The film was shot in the Bahamas. Animatronic dolphins, designed by Walt Conti and his team, had to be used extensively, such as in scenes where Flipper interacts with the human characters or is shown swimming along. Conti stated that using real dolphins does not work as well as many might think. Nevertheless, a trio of real dolphins did interact with star Elijah Wood during production, with Wood saying that he enjoyed the opportunity to swim with them.

== Reception ==

=== Box office ===
The film debuted at number 2 at the US box office behind Twister with $4.5 million. Flipper ultimately grossed $20.1 million in the United States and Canada and $35.5 million worldwide on a $25 million budget.

=== Critical response ===
Joe Leydon of Variety criticized the plot, but appreciated the performances of Hogan, Wood, Wesson, Hayes and Field, as well as the animatronic work on the film. Dwayne E. Leslie of Boxoffice noted the scene where a hammerhead shark attacks a seabird, which brings to mind similar footage from National Geographic, may be shocking for very young children.

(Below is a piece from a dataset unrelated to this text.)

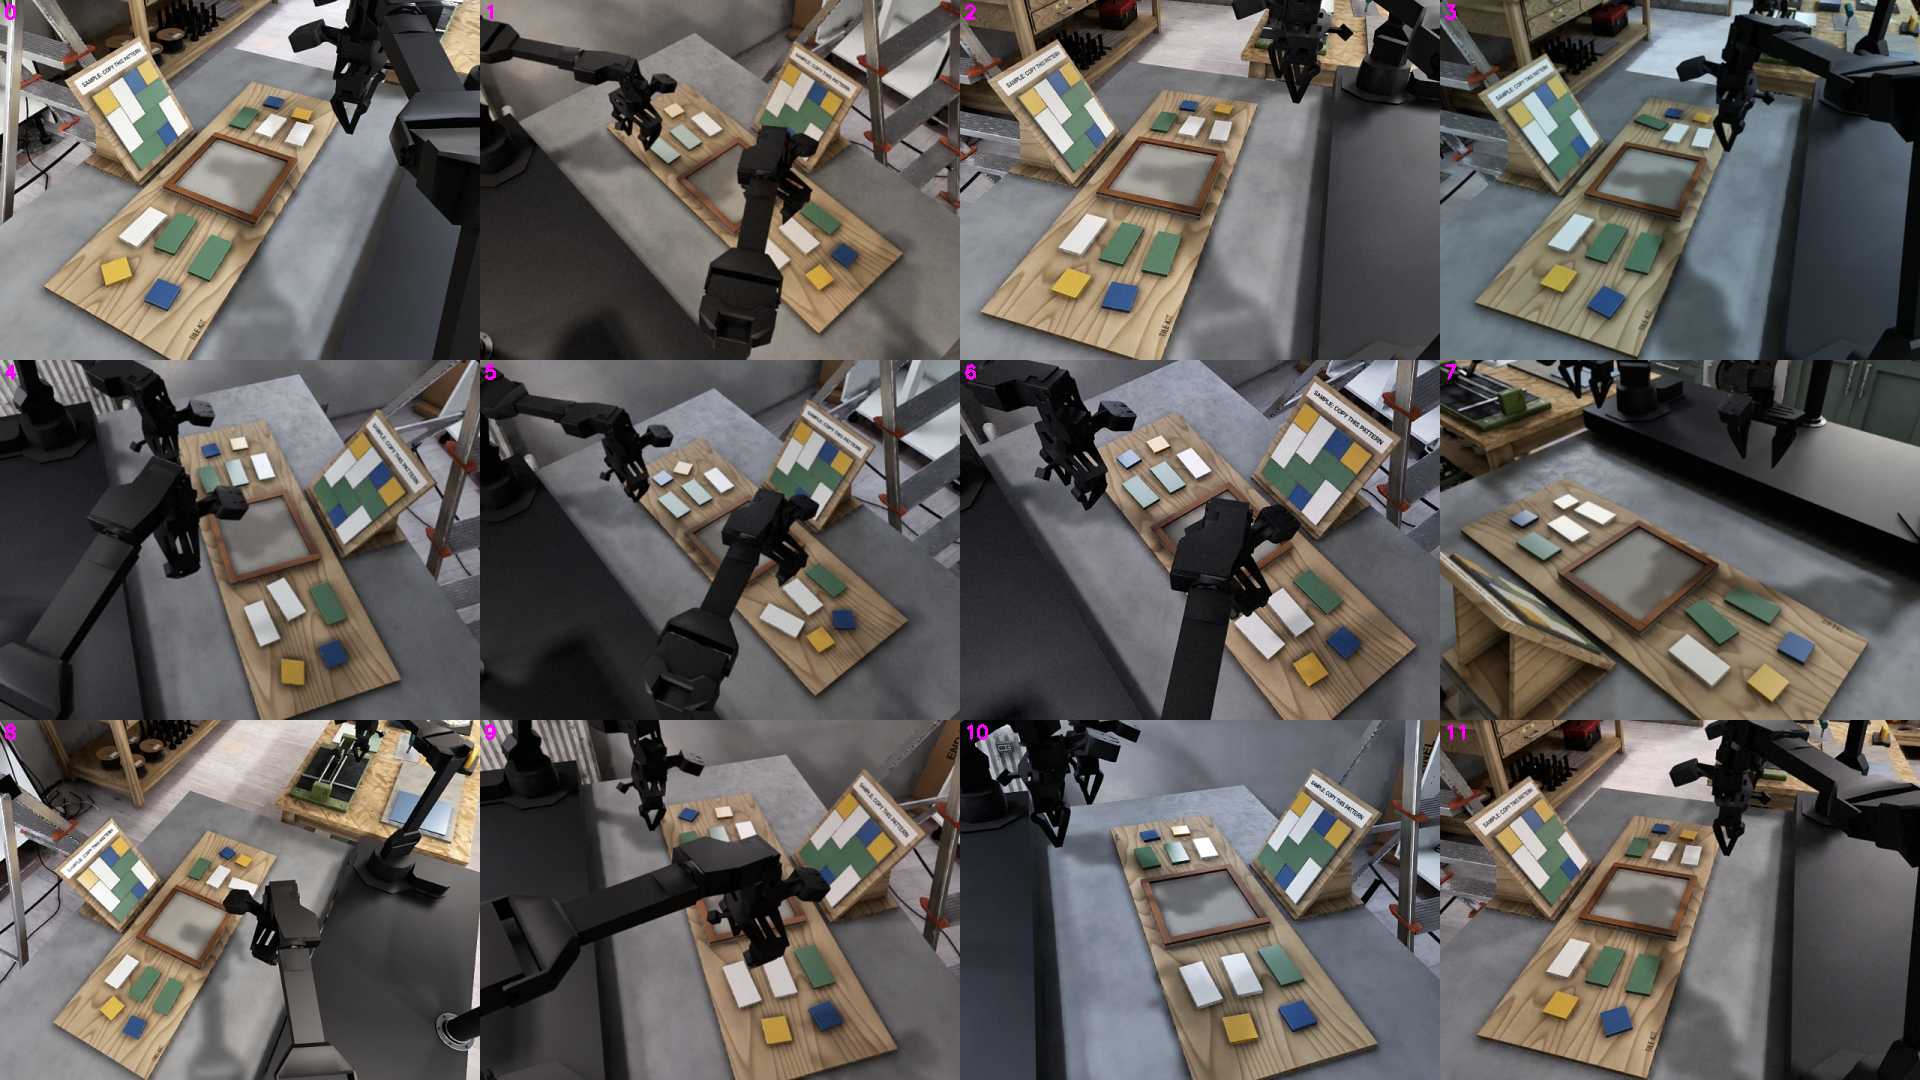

Rotten Tomatoes gives the film a 30% approval rating based on reviews from 20 critics. On Metacritic, it has a score of 43% based on reviews from 19 critics, indicating "mixed or average" reviews.
Audiences surveyed by CinemaScore gave the film a grade of "A−" on a scale of A+ to F.

=== Accolades ===

| Award | Category | Subject | Result |
| Kids' Choice Award | Favorite Animal Star | Flipper | Nominated |
| Stinkers Bad Movie Awards | Worst Resurrection of a TV Show |  | Nominated |
| Young Artist Awards | Best Family Feature - Drama |  | Nominated |
| Best Performance in a Feature Film - Supporting Young Actress | Jessica Wesson | Nominated |
| YoungStar Award | Best Performance by a Young Actor in a Comedy Film | Elijah Wood | Nominated |

The film's tagline, "This summer it's finally safe to go back in the water," references the tagline of the 1978 feature film Jaws 2, "Just when you thought it was safe to go back in the water..."

== Home media ==
Flipper was first released on VHS on October 8, 1996. The film was then released on DVD in 2003 by Universal Studios Home Entertainment, available in both 16x9 anamorphic widescreen and 4x3 fullscreen editions. In 2007, a widescreen-only print of Flipper was released in a four-film package alongside The Little Rascals, Casper, and Leave It to Beaver. Dubbed "Family Favorites 4 Movie Collection: Franchise Collection", all four films are based on popular TV shows. Flipper was later released on Blu-ray on February 8, 2011.